As per media reports, dated August 2020, the Reserve Bank of India (RBI) has released its annual report for 2019-2020. The report says, moratoriums on loan instalments, deferment of interest payments and restructuring may have implications for the financial health of banks, unless they are closely monitored and judiciously used. These initiatives were taken to reduce the economic impact of Covid-19 and have averted a big spike in non-performing assets (NPAs), which had been reported likely to increase from 8.5 per cent in March 2020 to 12.5 per cent by March 2021 to 14.7 per cent in worse condition, in case of all Scheduled Commercial Banks (SCBs).
Main Takeaways of the Report
Risk Aversion
Banks have become extremely careful while giving fresh loans to borrowers due to the fear that loans could turn bad in future.
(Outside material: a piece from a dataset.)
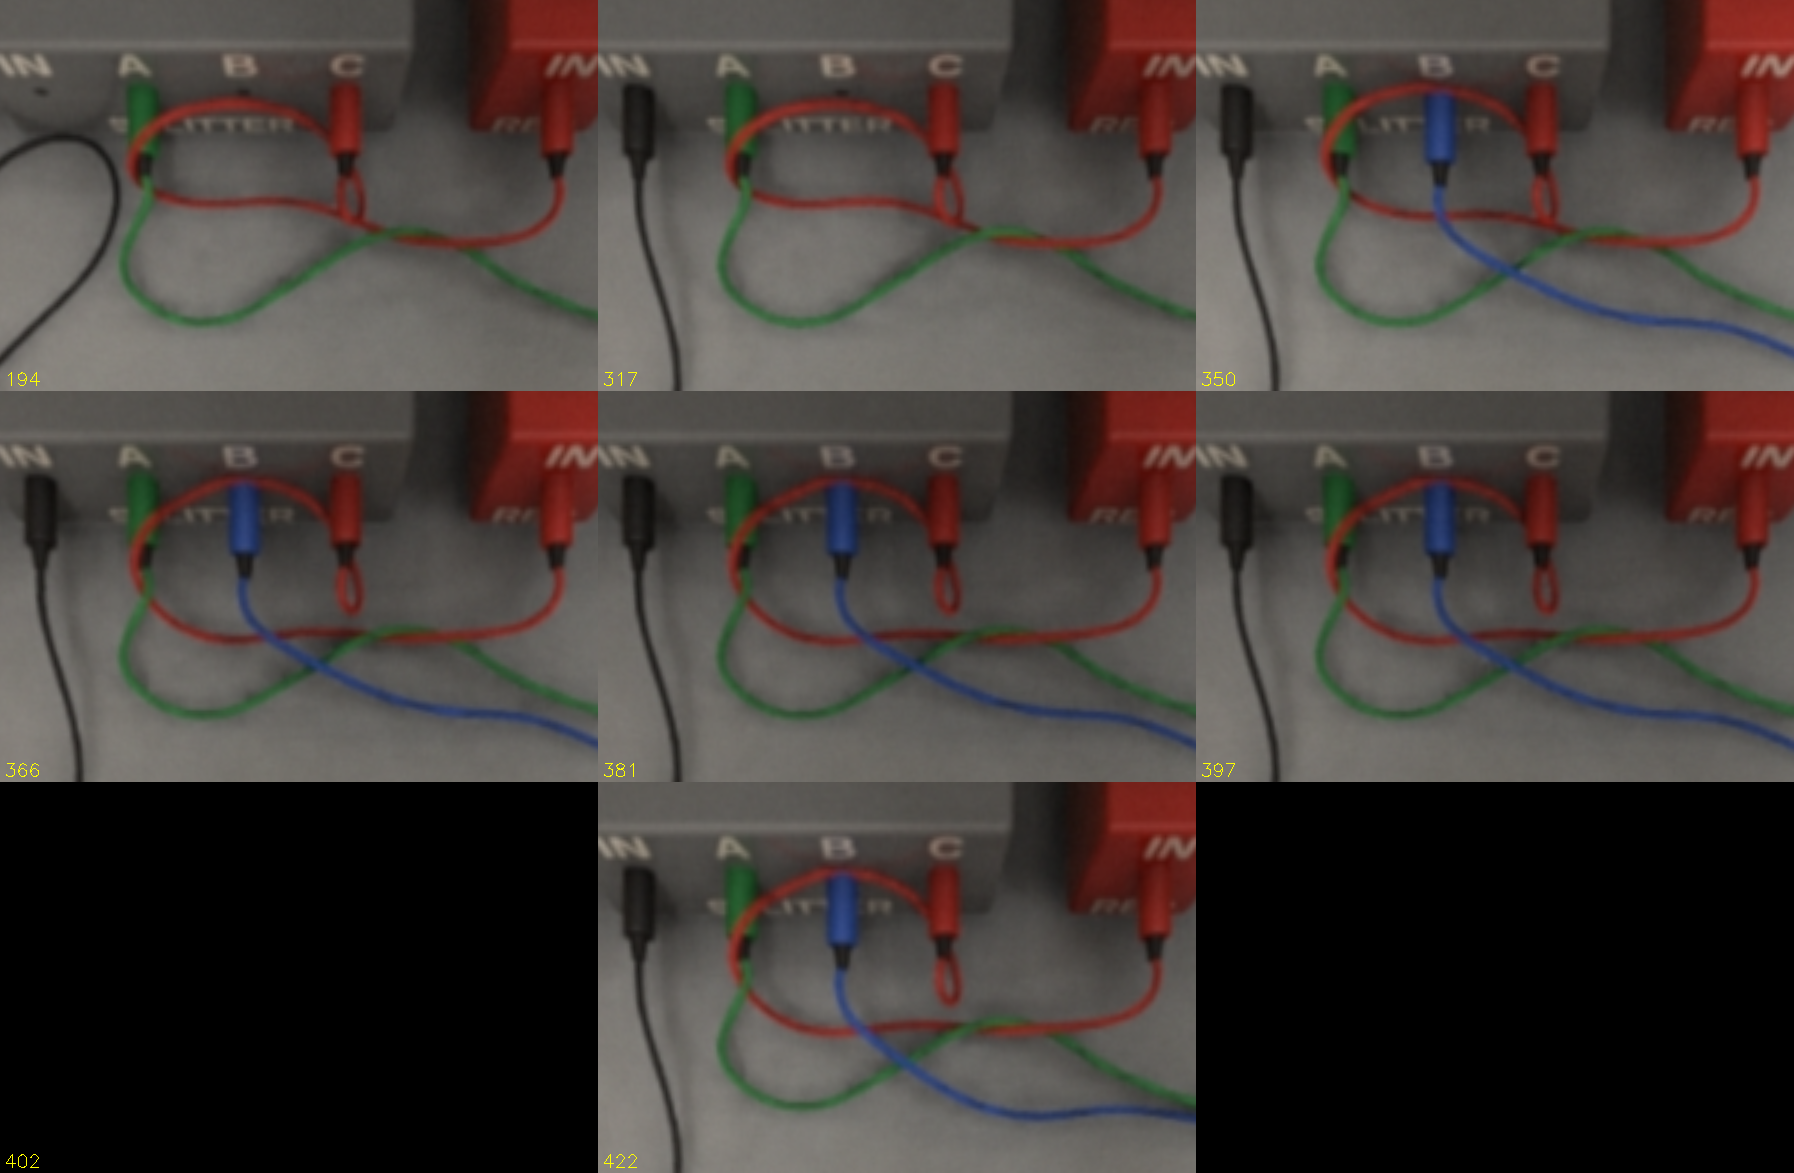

Since March 2020, the RBI has infused around Rs. 8-9 lakh crore into the banking system including multiple rounds of long-term repo operations, cutting the repo rate by a total 115 points since March 2020.
Bank Fraud
In 2019-20, frauds of Rs.1,00,000 and above value have more than doubled, increasing by 28 per cent in volume. There were 6,799 frauds involving Rs. 71,543 crores as of March 2019, the number of frauds jumped to 8,707 involving a whopping Rs 1,85,644 crore. Most of them are in loan portfolios of banks, both in terms of number and value. However, the average lag in the detection of frauds remains long.
Slow Economic Recovery
The economic contraction will take longer time to regain the pre-COVID momentum as the shock to consumption is severe. Discretionary elements in private consumption have significantly reduced, particularly in transport services, hospitality, recreation, and cultural activities. In some areas of work like hospitality, hotels and restaurants, airlines and tourism, employment losses are more severe than in other areas.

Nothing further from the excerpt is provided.